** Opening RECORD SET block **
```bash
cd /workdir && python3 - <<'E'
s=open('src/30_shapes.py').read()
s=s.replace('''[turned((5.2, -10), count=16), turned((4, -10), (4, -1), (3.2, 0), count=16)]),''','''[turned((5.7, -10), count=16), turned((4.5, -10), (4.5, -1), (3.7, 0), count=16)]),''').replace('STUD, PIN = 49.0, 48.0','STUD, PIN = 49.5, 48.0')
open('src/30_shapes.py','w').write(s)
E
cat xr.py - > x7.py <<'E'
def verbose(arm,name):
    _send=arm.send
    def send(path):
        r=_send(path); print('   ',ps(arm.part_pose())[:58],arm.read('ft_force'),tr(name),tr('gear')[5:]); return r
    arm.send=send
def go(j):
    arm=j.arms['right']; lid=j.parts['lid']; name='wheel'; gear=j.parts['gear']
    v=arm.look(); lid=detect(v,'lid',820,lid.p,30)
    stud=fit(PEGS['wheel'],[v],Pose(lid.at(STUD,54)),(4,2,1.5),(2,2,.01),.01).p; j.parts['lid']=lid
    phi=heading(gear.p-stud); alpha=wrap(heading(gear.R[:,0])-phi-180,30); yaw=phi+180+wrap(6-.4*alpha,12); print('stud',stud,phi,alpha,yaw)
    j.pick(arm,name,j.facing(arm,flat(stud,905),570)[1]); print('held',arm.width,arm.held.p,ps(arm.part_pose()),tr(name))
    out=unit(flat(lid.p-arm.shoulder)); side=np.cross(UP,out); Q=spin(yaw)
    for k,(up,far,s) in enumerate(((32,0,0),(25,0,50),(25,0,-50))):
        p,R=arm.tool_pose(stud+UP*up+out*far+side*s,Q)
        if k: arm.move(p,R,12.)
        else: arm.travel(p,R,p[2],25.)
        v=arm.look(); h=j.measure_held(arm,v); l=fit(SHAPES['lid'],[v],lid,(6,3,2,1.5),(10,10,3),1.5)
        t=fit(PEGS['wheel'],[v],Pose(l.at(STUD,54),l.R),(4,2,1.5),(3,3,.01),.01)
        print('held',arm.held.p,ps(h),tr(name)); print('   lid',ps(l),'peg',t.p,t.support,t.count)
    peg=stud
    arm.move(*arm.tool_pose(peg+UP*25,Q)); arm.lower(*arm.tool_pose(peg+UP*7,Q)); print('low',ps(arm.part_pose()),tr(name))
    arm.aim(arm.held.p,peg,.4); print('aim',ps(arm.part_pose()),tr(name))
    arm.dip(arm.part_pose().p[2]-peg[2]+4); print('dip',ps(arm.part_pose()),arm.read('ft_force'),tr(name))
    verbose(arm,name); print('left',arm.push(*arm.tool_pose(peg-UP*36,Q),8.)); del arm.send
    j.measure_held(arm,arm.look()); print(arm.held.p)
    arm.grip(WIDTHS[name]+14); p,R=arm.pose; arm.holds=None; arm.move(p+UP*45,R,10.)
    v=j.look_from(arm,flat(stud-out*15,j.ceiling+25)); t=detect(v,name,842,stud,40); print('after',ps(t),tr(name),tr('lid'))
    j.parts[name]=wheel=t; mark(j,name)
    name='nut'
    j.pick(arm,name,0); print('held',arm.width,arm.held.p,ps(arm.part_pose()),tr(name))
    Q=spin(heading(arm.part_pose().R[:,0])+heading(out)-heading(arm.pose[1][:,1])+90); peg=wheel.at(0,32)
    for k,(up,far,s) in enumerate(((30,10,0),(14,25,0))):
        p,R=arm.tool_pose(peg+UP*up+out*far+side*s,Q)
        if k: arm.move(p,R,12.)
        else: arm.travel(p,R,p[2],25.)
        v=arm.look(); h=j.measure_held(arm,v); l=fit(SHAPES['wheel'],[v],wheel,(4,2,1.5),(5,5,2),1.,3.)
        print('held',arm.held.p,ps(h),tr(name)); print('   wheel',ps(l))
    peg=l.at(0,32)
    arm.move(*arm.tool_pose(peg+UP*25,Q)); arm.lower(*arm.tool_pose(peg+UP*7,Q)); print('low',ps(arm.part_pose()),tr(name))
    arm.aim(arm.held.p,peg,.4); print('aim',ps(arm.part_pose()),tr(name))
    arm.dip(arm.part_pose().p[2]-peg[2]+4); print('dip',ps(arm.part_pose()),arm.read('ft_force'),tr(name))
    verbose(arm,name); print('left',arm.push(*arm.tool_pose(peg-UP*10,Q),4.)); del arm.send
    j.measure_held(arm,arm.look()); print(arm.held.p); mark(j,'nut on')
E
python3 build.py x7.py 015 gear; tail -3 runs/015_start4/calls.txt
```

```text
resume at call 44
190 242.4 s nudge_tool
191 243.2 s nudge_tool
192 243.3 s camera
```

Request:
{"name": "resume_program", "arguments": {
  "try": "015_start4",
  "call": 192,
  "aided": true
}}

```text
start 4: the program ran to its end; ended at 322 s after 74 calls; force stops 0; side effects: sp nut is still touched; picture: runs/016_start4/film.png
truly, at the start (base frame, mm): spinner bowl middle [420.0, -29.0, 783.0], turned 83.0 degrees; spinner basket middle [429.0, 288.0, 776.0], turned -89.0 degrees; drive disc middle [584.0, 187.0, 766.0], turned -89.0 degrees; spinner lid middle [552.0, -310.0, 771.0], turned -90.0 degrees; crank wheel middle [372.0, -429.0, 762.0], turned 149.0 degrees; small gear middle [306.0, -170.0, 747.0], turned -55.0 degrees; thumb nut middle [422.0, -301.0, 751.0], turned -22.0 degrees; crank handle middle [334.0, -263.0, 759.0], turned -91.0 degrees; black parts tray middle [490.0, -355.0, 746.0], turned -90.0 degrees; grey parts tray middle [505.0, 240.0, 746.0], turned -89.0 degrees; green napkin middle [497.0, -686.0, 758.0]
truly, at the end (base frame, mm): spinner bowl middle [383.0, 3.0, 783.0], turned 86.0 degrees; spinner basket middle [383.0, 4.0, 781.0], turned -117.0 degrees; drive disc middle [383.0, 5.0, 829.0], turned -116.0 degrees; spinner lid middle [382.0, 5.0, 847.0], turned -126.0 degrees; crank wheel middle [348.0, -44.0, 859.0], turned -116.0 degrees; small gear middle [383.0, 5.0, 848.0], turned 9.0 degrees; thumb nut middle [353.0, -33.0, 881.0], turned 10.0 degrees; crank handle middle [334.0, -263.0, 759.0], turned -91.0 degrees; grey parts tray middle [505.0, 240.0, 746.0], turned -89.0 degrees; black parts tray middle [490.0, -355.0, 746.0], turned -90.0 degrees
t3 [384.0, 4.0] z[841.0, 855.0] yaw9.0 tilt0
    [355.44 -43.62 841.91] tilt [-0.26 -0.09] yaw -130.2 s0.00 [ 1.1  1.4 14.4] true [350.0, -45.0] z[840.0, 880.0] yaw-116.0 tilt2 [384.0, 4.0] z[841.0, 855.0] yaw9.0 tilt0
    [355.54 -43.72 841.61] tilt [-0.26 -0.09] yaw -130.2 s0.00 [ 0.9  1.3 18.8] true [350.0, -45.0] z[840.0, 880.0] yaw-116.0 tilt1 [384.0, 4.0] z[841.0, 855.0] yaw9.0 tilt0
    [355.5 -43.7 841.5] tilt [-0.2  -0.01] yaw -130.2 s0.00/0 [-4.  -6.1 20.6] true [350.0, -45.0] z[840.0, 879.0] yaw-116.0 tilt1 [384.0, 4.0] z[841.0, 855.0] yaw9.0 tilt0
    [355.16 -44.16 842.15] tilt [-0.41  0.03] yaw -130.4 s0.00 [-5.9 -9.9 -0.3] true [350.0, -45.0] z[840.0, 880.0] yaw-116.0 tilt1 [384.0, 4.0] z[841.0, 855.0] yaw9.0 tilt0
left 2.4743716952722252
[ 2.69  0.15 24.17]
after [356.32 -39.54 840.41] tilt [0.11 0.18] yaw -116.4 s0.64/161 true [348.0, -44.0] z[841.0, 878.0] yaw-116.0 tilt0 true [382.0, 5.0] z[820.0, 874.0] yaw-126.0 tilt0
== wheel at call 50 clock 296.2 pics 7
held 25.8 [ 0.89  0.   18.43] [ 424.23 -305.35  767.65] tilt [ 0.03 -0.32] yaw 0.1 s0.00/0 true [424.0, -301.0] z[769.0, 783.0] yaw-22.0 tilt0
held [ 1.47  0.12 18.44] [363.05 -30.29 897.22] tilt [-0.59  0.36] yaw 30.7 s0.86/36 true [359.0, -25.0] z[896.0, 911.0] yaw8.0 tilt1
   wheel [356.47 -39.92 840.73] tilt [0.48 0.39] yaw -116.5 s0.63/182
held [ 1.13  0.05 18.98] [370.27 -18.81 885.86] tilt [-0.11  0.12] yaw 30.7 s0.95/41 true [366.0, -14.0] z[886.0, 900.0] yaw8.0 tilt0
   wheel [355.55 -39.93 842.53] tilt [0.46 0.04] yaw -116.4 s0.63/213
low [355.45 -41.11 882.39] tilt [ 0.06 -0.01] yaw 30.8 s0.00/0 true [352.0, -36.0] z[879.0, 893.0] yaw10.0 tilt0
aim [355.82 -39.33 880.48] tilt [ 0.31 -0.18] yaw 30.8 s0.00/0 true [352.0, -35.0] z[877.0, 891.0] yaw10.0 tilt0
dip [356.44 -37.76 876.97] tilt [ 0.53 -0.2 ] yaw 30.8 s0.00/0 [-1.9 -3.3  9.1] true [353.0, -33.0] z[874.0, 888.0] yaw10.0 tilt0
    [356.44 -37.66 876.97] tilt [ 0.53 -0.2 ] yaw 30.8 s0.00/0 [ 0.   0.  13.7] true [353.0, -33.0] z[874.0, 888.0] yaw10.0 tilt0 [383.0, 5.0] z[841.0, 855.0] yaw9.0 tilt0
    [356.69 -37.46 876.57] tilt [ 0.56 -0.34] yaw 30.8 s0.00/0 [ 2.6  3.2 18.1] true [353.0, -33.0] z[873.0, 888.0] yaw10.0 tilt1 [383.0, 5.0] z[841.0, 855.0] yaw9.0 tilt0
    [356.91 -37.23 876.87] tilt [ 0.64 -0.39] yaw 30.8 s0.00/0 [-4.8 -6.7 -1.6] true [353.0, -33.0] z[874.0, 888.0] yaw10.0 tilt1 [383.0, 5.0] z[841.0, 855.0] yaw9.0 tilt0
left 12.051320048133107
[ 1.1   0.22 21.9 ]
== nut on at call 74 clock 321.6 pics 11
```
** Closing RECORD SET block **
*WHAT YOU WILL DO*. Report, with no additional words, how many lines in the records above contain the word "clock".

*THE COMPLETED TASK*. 2